One may say CEX has dynamic MM activity to add more liquidity just-in-time. On this, we point to that fact that just-in-time liquidity is probably as much a thing on Uniswap V3 as it is on CEXs.
Overall, users who carry out ETH-based large trades will find a better experience from Uniswap v3 than Binance or Coinbase.
Stablecoins (Taking over Curve)
Uniswap and Curve for long are seen as the two main players in the stablecoin swap war. Though Curve still has an advantage in big stablecoin swaps after its TVL recovery from the hack, Uniswap has gradually proceeded in trading volume.
Uniswap v3 is taking on Curve to be the primary venue for stablecoin trade, with a 90% lower TVL.
As for ETH/USD pairs, Curve loses big in TVL and volume.
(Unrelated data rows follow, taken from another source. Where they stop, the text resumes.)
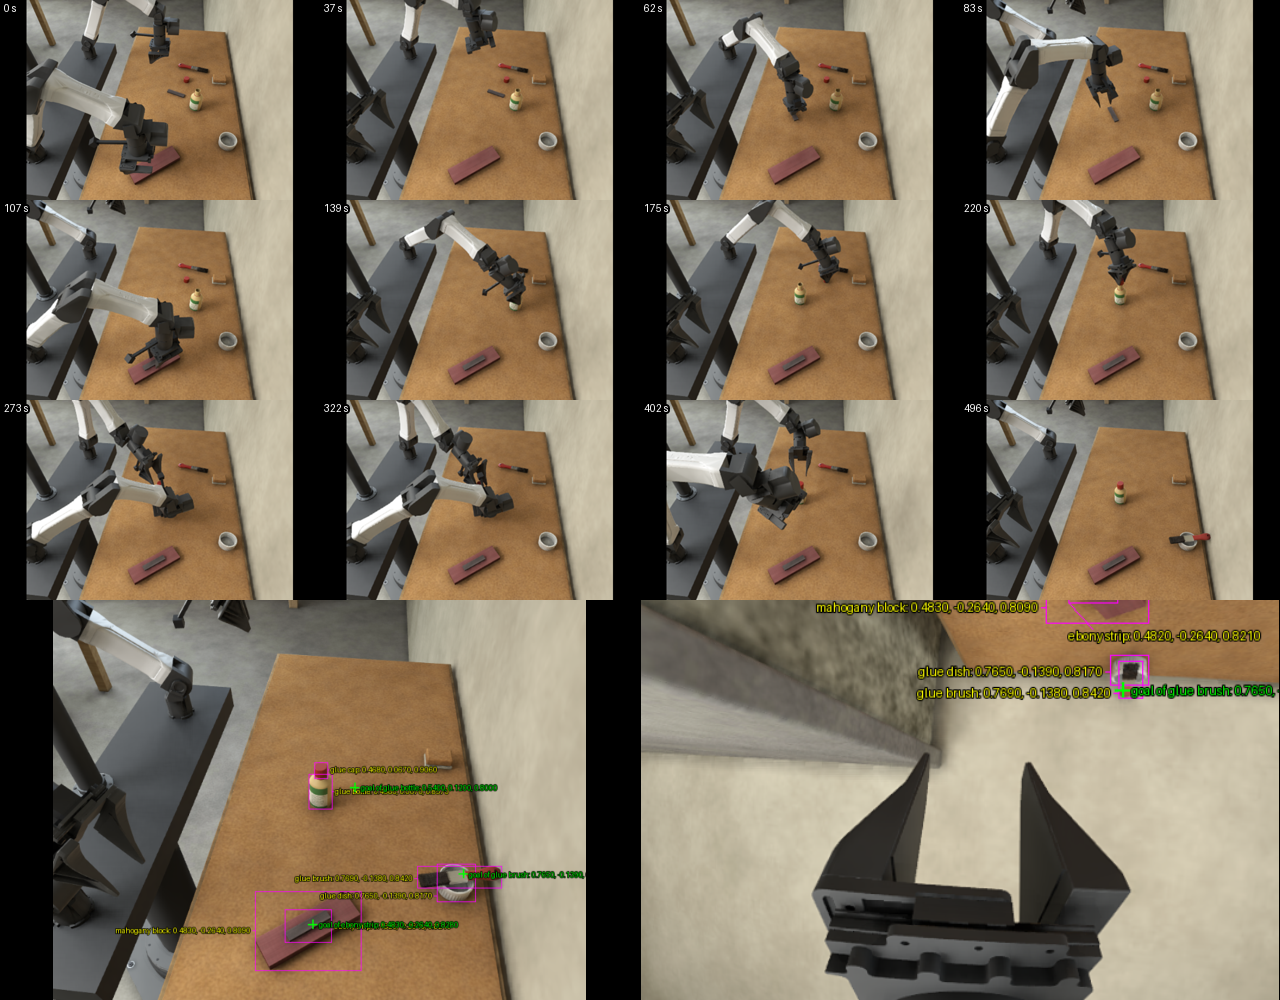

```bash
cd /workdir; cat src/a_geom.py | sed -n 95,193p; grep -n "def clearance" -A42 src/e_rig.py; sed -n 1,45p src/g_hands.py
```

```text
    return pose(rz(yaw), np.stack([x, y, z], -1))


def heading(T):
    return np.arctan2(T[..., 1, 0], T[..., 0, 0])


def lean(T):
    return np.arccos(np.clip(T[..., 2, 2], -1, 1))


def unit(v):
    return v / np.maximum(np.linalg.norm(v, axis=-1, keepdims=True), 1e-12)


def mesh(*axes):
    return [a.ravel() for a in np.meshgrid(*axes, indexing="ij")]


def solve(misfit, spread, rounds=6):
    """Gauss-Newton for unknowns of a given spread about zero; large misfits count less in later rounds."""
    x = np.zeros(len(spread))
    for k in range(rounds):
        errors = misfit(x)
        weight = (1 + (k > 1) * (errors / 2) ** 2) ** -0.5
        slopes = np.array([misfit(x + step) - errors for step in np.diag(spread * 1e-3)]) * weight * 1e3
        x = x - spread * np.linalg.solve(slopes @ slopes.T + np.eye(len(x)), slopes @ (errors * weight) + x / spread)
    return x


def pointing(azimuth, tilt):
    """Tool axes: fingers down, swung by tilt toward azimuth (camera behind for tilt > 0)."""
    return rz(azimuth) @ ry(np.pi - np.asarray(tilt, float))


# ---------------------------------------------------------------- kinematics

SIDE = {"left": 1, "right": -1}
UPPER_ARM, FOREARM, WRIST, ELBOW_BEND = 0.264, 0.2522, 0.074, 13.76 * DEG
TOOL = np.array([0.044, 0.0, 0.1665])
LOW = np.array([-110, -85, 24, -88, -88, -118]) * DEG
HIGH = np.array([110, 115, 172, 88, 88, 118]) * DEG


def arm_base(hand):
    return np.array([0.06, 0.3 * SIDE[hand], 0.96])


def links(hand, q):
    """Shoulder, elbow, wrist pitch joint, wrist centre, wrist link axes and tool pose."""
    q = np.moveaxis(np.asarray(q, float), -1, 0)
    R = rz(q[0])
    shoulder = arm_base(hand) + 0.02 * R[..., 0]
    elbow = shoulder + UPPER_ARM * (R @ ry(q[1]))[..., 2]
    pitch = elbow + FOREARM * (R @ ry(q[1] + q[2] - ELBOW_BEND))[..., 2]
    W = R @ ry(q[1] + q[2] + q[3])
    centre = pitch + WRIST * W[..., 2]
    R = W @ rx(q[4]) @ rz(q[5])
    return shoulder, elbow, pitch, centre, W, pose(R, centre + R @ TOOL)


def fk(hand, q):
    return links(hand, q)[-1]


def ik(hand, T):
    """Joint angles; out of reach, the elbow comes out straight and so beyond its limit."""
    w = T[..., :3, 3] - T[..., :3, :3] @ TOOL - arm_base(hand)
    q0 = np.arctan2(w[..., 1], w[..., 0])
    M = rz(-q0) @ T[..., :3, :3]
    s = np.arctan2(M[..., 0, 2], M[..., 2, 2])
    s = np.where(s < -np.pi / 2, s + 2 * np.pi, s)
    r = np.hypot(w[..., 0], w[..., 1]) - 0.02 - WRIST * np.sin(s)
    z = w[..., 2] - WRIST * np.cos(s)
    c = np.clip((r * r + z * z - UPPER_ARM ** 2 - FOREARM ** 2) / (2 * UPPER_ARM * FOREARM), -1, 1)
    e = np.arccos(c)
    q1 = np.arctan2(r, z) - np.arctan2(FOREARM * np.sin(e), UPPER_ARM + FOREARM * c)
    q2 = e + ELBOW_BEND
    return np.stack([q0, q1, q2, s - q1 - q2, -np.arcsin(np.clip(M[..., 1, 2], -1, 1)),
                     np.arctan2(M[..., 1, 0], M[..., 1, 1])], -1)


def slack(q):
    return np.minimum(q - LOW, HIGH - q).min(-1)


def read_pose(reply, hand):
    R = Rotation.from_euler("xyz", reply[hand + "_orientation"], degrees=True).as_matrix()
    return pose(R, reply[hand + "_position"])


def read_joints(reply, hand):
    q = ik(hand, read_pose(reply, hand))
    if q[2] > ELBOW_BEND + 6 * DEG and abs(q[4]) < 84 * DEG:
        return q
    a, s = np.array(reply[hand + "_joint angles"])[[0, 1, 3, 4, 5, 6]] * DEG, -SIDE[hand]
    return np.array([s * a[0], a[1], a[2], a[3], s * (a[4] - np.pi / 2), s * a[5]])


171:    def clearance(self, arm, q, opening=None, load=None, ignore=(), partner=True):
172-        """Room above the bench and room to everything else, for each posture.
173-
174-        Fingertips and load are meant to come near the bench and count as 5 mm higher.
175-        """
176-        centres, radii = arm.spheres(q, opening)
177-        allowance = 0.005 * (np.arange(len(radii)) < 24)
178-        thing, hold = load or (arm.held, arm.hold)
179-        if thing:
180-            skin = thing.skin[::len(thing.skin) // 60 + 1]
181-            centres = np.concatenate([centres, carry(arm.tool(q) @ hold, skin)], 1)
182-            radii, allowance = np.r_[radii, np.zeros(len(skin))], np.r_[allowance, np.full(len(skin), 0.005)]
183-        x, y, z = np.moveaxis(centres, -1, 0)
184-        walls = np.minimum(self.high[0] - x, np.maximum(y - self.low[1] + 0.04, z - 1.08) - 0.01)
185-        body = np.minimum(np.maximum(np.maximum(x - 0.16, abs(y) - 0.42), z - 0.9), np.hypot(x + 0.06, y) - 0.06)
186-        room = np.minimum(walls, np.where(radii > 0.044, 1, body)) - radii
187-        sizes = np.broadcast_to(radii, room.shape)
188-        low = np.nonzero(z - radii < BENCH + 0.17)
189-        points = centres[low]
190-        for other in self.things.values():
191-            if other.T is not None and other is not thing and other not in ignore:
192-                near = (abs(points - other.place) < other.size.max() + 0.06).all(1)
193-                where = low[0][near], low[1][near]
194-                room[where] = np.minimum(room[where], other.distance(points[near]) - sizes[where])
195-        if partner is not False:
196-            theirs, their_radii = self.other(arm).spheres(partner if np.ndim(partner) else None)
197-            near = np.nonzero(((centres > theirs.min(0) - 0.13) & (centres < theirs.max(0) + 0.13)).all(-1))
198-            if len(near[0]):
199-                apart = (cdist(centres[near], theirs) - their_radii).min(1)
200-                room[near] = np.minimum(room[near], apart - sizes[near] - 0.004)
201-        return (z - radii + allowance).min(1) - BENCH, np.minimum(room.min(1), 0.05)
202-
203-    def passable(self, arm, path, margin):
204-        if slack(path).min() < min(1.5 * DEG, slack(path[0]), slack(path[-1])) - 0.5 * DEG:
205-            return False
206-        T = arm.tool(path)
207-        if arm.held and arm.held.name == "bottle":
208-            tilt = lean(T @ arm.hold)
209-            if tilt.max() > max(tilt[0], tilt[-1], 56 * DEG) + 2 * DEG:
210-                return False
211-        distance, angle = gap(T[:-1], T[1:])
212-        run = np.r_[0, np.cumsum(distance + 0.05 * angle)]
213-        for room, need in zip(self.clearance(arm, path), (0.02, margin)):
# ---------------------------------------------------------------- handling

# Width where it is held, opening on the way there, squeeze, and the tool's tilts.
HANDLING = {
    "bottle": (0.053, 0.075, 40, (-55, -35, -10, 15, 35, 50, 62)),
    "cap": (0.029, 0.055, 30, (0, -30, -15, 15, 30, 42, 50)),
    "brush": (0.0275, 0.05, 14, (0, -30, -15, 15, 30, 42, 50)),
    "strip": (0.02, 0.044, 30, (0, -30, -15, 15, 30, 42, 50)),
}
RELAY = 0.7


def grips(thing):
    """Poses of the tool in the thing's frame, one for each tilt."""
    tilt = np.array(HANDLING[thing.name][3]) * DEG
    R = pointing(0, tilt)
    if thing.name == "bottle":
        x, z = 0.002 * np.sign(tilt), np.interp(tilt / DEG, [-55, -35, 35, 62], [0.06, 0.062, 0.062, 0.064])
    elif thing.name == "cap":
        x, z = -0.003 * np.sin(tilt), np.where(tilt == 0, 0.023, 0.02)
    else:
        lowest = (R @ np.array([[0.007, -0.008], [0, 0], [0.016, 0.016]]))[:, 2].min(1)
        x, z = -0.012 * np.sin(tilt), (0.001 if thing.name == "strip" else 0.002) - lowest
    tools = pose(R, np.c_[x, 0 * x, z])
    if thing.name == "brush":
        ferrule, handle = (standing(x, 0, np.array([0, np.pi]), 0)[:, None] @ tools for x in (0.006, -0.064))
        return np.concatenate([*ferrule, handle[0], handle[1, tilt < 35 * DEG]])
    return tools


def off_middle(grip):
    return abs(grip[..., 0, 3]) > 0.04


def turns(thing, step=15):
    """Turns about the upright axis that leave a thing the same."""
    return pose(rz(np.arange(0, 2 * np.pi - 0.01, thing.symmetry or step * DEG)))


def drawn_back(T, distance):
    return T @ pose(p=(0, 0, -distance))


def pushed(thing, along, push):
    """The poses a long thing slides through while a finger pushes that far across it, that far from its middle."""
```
The volume and TVL of Curve 3pool show a week-over-week downward trend.
Story from the LP side
A quick tour of Defi Llama reveals a similar story from the LP side. Uniswap is optimal for LPs in any scenario other than stablecoins --- USDC/DAIs may find higher returns in lending protocols.
Revenue Breakdown: Uniswap has the pricing power to turn on fee switch
In this section, we break down Uniswap's revenue streams. We also further investigate its pricing power and try to prove Uniswap indeed has the pricing power to turn on a 15%-20% fee switch.
Different fee-level distribution and contribution
Uniswap V2 and V3 each has its own niche. Uniswap v2 handles high-frequency trades of ETH/shitcoin pairs, and v3 focuses on large ETH/USD and ETH/Alts trades.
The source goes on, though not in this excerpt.